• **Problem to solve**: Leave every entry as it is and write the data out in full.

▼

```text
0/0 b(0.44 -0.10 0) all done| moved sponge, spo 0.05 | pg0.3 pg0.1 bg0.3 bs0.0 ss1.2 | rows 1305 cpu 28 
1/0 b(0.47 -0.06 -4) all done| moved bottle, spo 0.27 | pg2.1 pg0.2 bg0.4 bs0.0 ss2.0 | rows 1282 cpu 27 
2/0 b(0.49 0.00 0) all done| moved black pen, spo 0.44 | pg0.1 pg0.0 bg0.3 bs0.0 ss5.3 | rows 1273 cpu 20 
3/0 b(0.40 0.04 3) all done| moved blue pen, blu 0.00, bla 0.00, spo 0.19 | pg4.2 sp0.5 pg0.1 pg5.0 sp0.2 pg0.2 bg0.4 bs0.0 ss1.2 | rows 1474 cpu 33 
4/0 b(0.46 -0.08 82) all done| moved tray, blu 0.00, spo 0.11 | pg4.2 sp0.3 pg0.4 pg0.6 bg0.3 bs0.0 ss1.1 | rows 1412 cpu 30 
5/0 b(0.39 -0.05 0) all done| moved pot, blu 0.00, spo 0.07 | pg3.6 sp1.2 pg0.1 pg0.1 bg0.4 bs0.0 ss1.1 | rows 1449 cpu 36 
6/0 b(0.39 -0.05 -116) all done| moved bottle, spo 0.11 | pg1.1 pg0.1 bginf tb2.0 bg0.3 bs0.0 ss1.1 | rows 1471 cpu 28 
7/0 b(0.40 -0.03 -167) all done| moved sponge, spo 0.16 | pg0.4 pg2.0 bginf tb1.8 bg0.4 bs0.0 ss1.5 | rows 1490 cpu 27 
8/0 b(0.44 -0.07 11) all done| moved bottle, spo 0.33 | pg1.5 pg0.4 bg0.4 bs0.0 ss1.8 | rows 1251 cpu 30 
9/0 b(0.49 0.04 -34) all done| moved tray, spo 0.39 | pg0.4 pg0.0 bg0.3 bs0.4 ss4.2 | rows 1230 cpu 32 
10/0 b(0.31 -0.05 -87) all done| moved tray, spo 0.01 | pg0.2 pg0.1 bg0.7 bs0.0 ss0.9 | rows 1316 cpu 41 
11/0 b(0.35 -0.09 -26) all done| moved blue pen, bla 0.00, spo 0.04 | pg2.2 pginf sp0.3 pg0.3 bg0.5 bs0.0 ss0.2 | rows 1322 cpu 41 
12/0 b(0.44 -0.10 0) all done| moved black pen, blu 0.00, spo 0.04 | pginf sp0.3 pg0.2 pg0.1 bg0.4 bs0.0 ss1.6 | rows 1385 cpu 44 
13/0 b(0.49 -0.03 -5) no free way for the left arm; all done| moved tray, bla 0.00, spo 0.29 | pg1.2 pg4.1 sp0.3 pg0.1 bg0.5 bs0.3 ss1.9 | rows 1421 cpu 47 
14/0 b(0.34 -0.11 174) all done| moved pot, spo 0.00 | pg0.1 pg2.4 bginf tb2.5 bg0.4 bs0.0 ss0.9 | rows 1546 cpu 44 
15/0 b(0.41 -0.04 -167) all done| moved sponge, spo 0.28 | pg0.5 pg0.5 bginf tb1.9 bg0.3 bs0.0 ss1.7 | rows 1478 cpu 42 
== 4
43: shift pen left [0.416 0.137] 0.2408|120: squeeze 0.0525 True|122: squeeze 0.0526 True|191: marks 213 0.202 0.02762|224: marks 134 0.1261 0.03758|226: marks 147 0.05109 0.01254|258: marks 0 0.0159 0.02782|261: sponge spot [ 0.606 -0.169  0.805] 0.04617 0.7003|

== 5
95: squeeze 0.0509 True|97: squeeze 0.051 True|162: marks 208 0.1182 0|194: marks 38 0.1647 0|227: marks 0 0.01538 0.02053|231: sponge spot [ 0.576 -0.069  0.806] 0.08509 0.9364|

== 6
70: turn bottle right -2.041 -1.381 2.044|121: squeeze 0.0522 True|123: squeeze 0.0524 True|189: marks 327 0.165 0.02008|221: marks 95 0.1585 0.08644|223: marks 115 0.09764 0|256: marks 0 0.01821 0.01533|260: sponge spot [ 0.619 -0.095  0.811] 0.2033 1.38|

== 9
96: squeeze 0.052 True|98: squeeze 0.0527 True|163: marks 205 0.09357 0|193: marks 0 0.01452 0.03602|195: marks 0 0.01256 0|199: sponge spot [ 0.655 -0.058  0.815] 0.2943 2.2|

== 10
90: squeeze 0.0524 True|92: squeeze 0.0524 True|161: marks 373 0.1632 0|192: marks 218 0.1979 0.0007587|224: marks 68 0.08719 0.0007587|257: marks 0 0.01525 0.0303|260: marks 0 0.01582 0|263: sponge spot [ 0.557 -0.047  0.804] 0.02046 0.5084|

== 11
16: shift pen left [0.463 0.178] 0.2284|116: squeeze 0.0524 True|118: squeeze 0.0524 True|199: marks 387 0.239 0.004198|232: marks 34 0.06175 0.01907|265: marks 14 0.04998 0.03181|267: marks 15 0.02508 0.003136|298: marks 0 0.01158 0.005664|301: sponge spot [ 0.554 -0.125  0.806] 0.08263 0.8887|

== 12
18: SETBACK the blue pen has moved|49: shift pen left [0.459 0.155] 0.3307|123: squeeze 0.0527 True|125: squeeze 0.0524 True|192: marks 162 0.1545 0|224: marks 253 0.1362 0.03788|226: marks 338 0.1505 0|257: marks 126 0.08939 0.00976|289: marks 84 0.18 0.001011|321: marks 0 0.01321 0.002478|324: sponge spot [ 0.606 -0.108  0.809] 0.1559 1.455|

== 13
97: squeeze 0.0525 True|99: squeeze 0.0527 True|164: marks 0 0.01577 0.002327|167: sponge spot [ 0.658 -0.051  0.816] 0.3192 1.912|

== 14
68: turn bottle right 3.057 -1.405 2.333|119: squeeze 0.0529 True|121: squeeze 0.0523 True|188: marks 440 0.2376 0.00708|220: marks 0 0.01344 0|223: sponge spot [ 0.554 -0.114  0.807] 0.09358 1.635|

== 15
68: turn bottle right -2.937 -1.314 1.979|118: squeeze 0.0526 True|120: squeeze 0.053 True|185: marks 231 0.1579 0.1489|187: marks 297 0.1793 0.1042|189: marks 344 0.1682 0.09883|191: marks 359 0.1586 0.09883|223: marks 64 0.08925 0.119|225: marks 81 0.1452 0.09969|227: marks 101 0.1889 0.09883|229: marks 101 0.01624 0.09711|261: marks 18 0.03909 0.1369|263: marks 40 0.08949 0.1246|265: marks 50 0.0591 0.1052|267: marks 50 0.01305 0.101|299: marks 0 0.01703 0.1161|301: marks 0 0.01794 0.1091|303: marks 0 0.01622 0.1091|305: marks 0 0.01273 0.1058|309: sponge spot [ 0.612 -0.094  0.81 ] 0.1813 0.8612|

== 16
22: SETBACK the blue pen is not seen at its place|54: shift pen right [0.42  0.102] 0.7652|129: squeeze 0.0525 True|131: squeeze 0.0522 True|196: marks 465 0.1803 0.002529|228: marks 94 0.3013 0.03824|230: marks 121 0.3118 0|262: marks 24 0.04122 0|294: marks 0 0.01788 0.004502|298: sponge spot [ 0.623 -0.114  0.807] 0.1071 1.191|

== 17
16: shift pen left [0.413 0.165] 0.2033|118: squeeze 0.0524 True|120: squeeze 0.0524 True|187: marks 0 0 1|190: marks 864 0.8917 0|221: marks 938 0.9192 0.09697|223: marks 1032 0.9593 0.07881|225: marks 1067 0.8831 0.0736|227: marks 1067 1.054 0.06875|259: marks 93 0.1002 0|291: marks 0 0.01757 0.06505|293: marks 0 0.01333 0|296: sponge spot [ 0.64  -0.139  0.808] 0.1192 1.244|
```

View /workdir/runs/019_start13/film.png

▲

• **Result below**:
```text
0/0 b(0.44 -0.10 0) all done| moved sponge, spo 0.05 | pg0.3 pg0.1 bg0.3 bs0.0 ss1.2 | rows 1305 cpu 28 
1/0 b(0.47 -0.06 -4) all done| moved bottle, spo 0.27 | pg2.1 pg0.2 bg0.4 bs0.0 ss2.0 | rows 1282 cpu 27 
2/0 b(0.49 0.00 0) all done| moved black pen, spo 0.44 | pg0.1 pg0.0 bg0.3 bs0.0 ss5.3 | rows 1273 cpu 20 
3/0 b(0.40 0.04 3) all done| moved blue pen, blu 0.00, bla 0.00, spo 0.19 | pg4.2 sp0.5 pg0.1 pg5.0 sp0.2 pg0.2 bg0.4 bs0.0 ss1.2 | rows 1474 cpu 33 
4/0 b(0.46 -0.08 82) all done| moved tray, blu 0.00, spo 0.11 | pg4.2 sp0.3 pg0.4 pg0.6 bg0.3 bs0.0 ss1.1 | rows 1412 cpu 30 
5/0 b(0.39 -0.05 0) all done| moved pot, blu 0.00, spo 0.07 | pg3.6 sp1.2 pg0.1 pg0.1 bg0.4 bs0.0 ss1.1 | rows 1449 cpu 36 
6/0 b(0.39 -0.05 -116) all done| moved bottle, spo 0.11 | pg1.1 pg0.1 bginf tb2.0 bg0.3 bs0.0 ss1.1 | rows 1471 cpu 28 
7/0 b(0.40 -0.03 -167) all done| moved sponge, spo 0.16 | pg0.4 pg2.0 bginf tb1.8 bg0.4 bs0.0 ss1.5 | rows 1490 cpu 27 
8/0 b(0.44 -0.07 11) all done| moved bottle, spo 0.33 | pg1.5 pg0.4 bg0.4 bs0.0 ss1.8 | rows 1251 cpu 30 
9/0 b(0.49 0.04 -34) all done| moved tray, spo 0.39 | pg0.4 pg0.0 bg0.3 bs0.4 ss4.2 | rows 1230 cpu 32 
10/0 b(0.31 -0.05 -87) all done| moved tray, spo 0.01 | pg0.2 pg0.1 bg0.7 bs0.0 ss0.9 | rows 1316 cpu 41 
11/0 b(0.35 -0.09 -26) all done| moved blue pen, bla 0.00, spo 0.04 | pg2.2 pginf sp0.3 pg0.3 bg0.5 bs0.0 ss0.2 | rows 1322 cpu 41 
12/0 b(0.44 -0.10 0) all done| moved black pen, blu 0.00, spo 0.04 | pginf sp0.3 pg0.2 pg0.1 bg0.4 bs0.0 ss1.6 | rows 1385 cpu 44 
13/0 b(0.49 -0.03 -5) no free way for the left arm; all done| moved tray, bla 0.00, spo 0.29 | pg1.2 pg4.1 sp0.3 pg0.1 bg0.5 bs0.3 ss1.9 | rows 1421 cpu 47 
14/0 b(0.34 -0.11 174) all done| moved pot, spo 0.00 | pg0.1 pg2.4 bginf tb2.5 bg0.4 bs0.0 ss0.9 | rows 1546 cpu 44 
15/0 b(0.41 -0.04 -167) all done| moved sponge, spo 0.28 | pg0.5 pg0.5 bginf tb1.9 bg0.3 bs0.0 ss1.7 | rows 1478 cpu 42 
== 4
43: shift pen left [0.416 0.137] 0.2408|120: squeeze 0.0525 True|122: squeeze 0.0526 True|191: marks 213 0.202 0.02762|224: marks 134 0.1261 0.03758|226: marks 147 0.05109 0.01254|258: marks 0 0.0159 0.02782|261: sponge spot [ 0.606 -0.169  0.805] 0.04617 0.7003|

== 5
95: squeeze 0.0509 True|97: squeeze 0.051 True|162: marks 208 0.1182 0|194: marks 38 0.1647 0|227: marks 0 0.01538 0.02053|231: sponge spot [ 0.576 -0.069  0.806] 0.08509 0.9364|

== 6
70: turn bottle right -2.041 -1.381 2.044|121: squeeze 0.0522 True|123: squeeze 0.0524 True|189: marks 327 0.165 0.02008|221: marks 95 0.1585 0.08644|223: marks 115 0.09764 0|256: marks 0 0.01821 0.01533|260: sponge spot [ 0.619 -0.095  0.811] 0.2033 1.38|

== 9
96: squeeze 0.052 True|98: squeeze 0.0527 True|163: marks 205 0.09357 0|193: marks 0 0.01452 0.03602|195: marks 0 0.01256 0|199: sponge spot [ 0.655 -0.058  0.815] 0.2943 2.2|

== 10
90: squeeze 0.0524 True|92: squeeze 0.0524 True|161: marks 373 0.1632 0|192: marks 218 0.1979 0.0007587|224: marks 68 0.08719 0.0007587|257: marks 0 0.01525 0.0303|260: marks 0 0.01582 0|263: sponge spot [ 0.557 -0.047  0.804] 0.02046 0.5084|

== 11
16: shift pen left [0.463 0.178] 0.2284|116: squeeze 0.0524 True|118: squeeze 0.0524 True|199: marks 387 0.239 0.004198|232: marks 34 0.06175 0.01907|265: marks 14 0.04998 0.03181|267: marks 15 0.02508 0.003136|298: marks 0 0.01158 0.005664|301: sponge spot [ 0.554 -0.125  0.806] 0.08263 0.8887|

== 12
18: SETBACK the blue pen has moved|49: shift pen left [0.459 0.155] 0.3307|123: squeeze 0.0527 True|125: squeeze 0.0524 True|192: marks 162 0.1545 0|224: marks 253 0.1362 0.03788|226: marks 338 0.1505 0|257: marks 126 0.08939 0.00976|289: marks 84 0.18 0.001011|321: marks 0 0.01321 0.002478|324: sponge spot [ 0.606 -0.108  0.809] 0.1559 1.455|

== 13
97: squeeze 0.0525 True|99: squeeze 0.0527 True|164: marks 0 0.01577 0.002327|167: sponge spot [ 0.658 -0.051  0.816] 0.3192 1.912|

== 14
68: turn bottle right 3.057 -1.405 2.333|119: squeeze 0.0529 True|121: squeeze 0.0523 True|188: marks 440 0.2376 0.00708|220: marks 0 0.01344 0|223: sponge spot [ 0.554 -0.114  0.807] 0.09358 1.635|

== 15
68: turn bottle right -2.937 -1.314 1.979|118: squeeze 0.0526 True|120: squeeze 0.053 True|185: marks 231 0.1579 0.1489|187: marks 297 0.1793 0.1042|189: marks 344 0.1682 0.09883|191: marks 359 0.1586 0.09883|223: marks 64 0.08925 0.119|225: marks 81 0.1452 0.09969|227: marks 101 0.1889 0.09883|229: marks 101 0.01624 0.09711|261: marks 18 0.03909 0.1369|263: marks 40 0.08949 0.1246|265: marks 50 0.0591 0.1052|267: marks 50 0.01305 0.101|299: marks 0 0.01703 0.1161|301: marks 0 0.01794 0.1091|303: marks 0 0.01622 0.1091|305: marks 0 0.01273 0.1058|309: sponge spot [ 0.612 -0.094  0.81 ] 0.1813 0.8612|

== 16
22: SETBACK the blue pen is not seen at its place|54: shift pen right [0.42  0.102] 0.7652|129: squeeze 0.0525 True|131: squeeze 0.0522 True|196: marks 465 0.1803 0.002529|228: marks 94 0.3013 0.03824|230: marks 121 0.3118 0|262: marks 24 0.04122 0|294: marks 0 0.01788 0.004502|298: sponge spot [ 0.623 -0.114  0.807] 0.1071 1.191|

== 17
16: shift pen left [0.413 0.165] 0.2033|118: squeeze 0.0524 True|120: squeeze 0.0524 True|187: marks 0 0 1|190: marks 864 0.8917 0|221: marks 938 0.9192 0.09697|223: marks 1032 0.9593 0.07881|225: marks 1067 0.8831 0.0736|227: marks 1067 1.054 0.06875|259: marks 93 0.1002 0|291: marks 0 0.01757 0.06505|293: marks 0 0.01333 0|296: sponge spot [ 0.64  -0.139  0.808] 0.1192 1.244|
```

View /workdir/runs/019_start13/film.png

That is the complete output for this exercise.